On our way back to the bridge, Rosales wants me to see the consequences Hagelsieb had spoken of. We drive to a quiet street, lined with small, colourful bungalows. One yellow bungalow is distinguished by a large wooden cross in the front yard. Here, I’m told, on 30 January 2010, 15 teenagers were massacred during a party. Gunmen sealed off the street, entered the house and rained bullets on them. The reason: mistaken identity. They were at the wrong party.
Inside, the house has become a scruffy, unofficial shrine to the victims. Pictures and plaques adorn the walls. I don’t believe in the supernatural, but this place radiates horror.
We’re set to leave when a woman’s voice outside asks what we’re doing. She’s with her teenage son. Rosales asks the boy if he knew the people who died here.
“Yes,” he says. “I was here. I was shot three times.” It turns out he’s one of 14 survivors from the attack. I’ve never seen a bullet wound before and here I am seeing my first on a 19-year-old who has never been in the army or police. He was also shot in the back and in the side as he ran from the house, leading to five operations.
“Please, don’t show his face,” his mother begs. “He’s never spoken to the press before and I’m worried about repercussions.”
The son explains he was 14 at the time, but older kids had invited him to the party. “There were people outside with guns,” he says. “A neighbour came and pushed us all into a corner, telling us to get down. Then three gunmen came inside and started firing.”
How does it feel to have survived? “I appreciate life more,” he says. ”I try for closure, but everybody keeps asking what happened. A lot of morbid questions.”
The sheepishness on my face raises a smile from him.

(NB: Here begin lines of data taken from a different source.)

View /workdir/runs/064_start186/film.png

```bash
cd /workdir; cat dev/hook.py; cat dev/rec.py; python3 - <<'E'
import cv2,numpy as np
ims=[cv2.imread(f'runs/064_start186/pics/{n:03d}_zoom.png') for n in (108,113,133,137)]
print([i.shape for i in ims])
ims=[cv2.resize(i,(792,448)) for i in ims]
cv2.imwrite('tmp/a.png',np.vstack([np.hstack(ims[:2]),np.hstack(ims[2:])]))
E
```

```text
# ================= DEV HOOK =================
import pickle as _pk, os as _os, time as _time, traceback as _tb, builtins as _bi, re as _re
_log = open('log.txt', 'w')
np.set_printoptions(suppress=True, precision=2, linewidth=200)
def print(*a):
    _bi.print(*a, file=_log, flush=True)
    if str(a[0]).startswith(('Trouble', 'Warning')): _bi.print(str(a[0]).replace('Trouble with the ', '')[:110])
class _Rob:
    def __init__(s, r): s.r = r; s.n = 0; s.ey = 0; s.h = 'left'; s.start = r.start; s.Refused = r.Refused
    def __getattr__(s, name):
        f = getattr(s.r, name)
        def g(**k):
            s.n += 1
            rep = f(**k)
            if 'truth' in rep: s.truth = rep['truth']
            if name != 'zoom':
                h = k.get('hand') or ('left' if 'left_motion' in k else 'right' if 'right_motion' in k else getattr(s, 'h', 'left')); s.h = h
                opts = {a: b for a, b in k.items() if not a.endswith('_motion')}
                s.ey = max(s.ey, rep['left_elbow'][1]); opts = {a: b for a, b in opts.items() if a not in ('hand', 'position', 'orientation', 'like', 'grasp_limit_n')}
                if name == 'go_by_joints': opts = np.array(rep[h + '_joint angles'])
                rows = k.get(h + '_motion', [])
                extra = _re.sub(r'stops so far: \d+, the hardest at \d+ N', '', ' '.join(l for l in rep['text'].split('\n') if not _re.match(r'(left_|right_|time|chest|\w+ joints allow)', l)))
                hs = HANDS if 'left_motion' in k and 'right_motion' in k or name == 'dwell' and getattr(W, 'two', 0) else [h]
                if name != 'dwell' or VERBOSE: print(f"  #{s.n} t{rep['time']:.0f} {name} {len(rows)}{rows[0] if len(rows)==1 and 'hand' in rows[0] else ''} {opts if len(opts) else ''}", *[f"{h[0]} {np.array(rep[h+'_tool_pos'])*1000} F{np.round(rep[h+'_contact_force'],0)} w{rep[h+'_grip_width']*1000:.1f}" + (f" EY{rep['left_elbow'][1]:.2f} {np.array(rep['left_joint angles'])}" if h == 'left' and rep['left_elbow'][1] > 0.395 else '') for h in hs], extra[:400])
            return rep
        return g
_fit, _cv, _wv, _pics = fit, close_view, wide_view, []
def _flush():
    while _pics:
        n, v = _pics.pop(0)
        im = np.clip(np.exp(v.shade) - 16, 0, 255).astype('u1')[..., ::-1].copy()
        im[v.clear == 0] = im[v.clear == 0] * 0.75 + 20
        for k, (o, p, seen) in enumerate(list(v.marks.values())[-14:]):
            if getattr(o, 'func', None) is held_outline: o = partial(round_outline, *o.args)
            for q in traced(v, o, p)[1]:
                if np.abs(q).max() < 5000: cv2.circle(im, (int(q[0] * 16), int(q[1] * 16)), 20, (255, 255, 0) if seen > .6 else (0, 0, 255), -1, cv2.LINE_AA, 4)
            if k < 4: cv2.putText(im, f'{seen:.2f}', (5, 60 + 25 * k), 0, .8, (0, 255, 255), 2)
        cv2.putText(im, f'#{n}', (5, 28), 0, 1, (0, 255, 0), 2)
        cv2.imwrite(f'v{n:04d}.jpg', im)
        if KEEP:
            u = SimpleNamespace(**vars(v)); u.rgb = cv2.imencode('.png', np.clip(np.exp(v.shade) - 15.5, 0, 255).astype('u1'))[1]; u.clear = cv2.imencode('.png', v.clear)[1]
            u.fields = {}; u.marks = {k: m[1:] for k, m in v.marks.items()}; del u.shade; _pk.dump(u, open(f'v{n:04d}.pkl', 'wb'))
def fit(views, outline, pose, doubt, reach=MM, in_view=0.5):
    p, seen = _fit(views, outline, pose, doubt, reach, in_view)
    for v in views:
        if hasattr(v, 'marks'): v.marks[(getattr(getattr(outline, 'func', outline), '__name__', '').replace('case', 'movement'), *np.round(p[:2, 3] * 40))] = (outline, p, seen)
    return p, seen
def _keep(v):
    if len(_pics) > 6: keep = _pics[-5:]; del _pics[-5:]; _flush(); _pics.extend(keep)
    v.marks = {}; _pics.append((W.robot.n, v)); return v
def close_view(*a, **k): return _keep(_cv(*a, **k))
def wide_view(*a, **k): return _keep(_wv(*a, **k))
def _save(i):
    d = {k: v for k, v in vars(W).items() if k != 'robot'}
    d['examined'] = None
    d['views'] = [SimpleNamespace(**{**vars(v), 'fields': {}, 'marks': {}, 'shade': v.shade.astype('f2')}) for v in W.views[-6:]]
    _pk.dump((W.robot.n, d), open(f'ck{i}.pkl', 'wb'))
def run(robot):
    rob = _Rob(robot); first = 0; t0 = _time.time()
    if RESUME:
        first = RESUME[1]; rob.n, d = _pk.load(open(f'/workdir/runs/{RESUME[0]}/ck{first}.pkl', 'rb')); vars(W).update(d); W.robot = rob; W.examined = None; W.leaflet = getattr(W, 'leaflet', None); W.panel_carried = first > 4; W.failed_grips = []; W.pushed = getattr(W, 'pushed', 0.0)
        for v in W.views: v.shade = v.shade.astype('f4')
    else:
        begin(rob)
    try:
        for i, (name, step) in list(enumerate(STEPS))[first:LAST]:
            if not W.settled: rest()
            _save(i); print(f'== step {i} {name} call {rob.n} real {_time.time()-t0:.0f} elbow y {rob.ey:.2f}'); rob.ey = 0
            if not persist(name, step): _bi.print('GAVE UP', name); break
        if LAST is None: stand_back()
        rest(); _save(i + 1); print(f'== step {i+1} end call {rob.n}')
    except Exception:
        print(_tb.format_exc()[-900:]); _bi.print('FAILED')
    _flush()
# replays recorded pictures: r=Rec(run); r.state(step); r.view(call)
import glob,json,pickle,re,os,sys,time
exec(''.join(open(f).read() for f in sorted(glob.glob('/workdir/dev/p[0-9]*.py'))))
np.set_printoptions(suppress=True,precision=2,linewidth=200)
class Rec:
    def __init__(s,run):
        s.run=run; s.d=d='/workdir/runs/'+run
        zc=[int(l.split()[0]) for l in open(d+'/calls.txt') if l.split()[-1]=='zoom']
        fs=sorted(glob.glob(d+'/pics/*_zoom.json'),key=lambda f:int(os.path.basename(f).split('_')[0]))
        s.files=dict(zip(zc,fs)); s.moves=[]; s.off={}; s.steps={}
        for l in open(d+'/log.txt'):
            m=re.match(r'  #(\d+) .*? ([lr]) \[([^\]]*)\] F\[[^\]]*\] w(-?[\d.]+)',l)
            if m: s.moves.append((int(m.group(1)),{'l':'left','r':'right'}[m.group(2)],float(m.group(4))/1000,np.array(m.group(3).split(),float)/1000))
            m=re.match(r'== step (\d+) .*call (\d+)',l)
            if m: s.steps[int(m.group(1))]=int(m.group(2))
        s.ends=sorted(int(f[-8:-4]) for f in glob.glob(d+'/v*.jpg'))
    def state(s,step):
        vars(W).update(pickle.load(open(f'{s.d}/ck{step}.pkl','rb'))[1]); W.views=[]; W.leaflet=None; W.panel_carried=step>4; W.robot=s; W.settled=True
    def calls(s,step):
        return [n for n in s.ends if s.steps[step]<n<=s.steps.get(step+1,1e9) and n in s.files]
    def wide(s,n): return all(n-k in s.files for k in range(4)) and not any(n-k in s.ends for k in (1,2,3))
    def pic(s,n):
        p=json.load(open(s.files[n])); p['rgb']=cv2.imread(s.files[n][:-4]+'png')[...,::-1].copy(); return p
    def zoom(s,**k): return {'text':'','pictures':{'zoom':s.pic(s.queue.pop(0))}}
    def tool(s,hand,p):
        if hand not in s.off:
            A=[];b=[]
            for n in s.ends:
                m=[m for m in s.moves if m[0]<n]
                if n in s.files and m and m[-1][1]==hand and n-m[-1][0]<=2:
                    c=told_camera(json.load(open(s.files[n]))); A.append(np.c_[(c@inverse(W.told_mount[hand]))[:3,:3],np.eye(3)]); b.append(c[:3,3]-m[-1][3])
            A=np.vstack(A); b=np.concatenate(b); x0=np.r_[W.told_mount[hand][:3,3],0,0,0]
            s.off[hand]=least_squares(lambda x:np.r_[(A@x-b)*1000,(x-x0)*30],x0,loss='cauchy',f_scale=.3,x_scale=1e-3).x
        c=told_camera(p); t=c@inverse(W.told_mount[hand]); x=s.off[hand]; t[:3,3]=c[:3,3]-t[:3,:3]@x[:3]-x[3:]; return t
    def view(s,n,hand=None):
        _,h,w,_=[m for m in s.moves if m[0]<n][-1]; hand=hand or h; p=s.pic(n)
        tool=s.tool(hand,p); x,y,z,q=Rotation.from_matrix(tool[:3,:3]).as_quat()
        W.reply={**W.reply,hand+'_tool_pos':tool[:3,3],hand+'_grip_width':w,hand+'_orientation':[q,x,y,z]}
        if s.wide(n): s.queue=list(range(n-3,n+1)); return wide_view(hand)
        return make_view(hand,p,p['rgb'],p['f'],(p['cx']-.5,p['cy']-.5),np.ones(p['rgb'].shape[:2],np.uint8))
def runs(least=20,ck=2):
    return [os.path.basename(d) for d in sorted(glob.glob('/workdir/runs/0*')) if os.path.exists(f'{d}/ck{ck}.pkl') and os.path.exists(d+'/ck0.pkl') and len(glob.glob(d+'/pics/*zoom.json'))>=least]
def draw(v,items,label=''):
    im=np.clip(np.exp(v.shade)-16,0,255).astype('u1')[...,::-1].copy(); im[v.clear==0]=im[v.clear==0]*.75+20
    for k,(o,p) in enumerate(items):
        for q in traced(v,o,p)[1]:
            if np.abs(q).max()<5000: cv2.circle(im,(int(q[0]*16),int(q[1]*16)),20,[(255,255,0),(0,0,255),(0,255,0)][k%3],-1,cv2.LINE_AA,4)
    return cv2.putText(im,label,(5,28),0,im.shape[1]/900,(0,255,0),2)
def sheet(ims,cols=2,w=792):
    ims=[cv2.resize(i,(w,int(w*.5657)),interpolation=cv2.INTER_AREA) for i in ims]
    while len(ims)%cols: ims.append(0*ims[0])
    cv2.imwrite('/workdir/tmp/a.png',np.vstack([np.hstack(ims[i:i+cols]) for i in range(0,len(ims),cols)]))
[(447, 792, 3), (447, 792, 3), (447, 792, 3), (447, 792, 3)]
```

“I’m also more cautious. More careful about where I go and who I go with. It’s a terrible injustice. We didn’t do anything wrong.“
He points out the corner where the teenagers had gathered. I’m sure the neighbour meant well, but I fear he effectively corralled them into one, big easy target. I try to imagine what it would have felt like, to be lying there awaiting your fate as your friends scream and die around you. But of course I can’t. This is as gritty as it gets for someone like me. At least I hope it is. And I think that’s the lesson from the two cities.
Ignoring the cost
Their relationship, in some ways, reflects that of the ‘first’ world with places like Juárez. As the citizens here are intrinsically linked, we’re all increasingly part of one global community, for good or bad. Only the outrageous fortune of birth has landed us this side of the fence, away from the poverty, desperation and temptation.
Yet, in the same way that the young men of El Paso had their fun in the brothels and bars of Juárez before heading home to their own beds, we’re still happy to let cartels provide us with a good time, ignoring the cost.
Safe at home, the dirty work remains across the border.
Last week, the mayor of Juárez called for its citizens to boycott Sicario, claiming it didn’t represent the city today. He’s right, but beyond damaging the city’s non-existent reputation as a go-to tourist destination, his point is irrelevant. Yes, there are signs of hope – fewer heads on doorsteps, an economic recovery – but the problem hasn’t left. People still die and disappear because of cartels.
So perhaps our fascination with these bloodthirsty ‘Robin Hoods’, and the making of films like Sicario, is healthy – if we remember that what we see and what we read is, for some people, very, very real.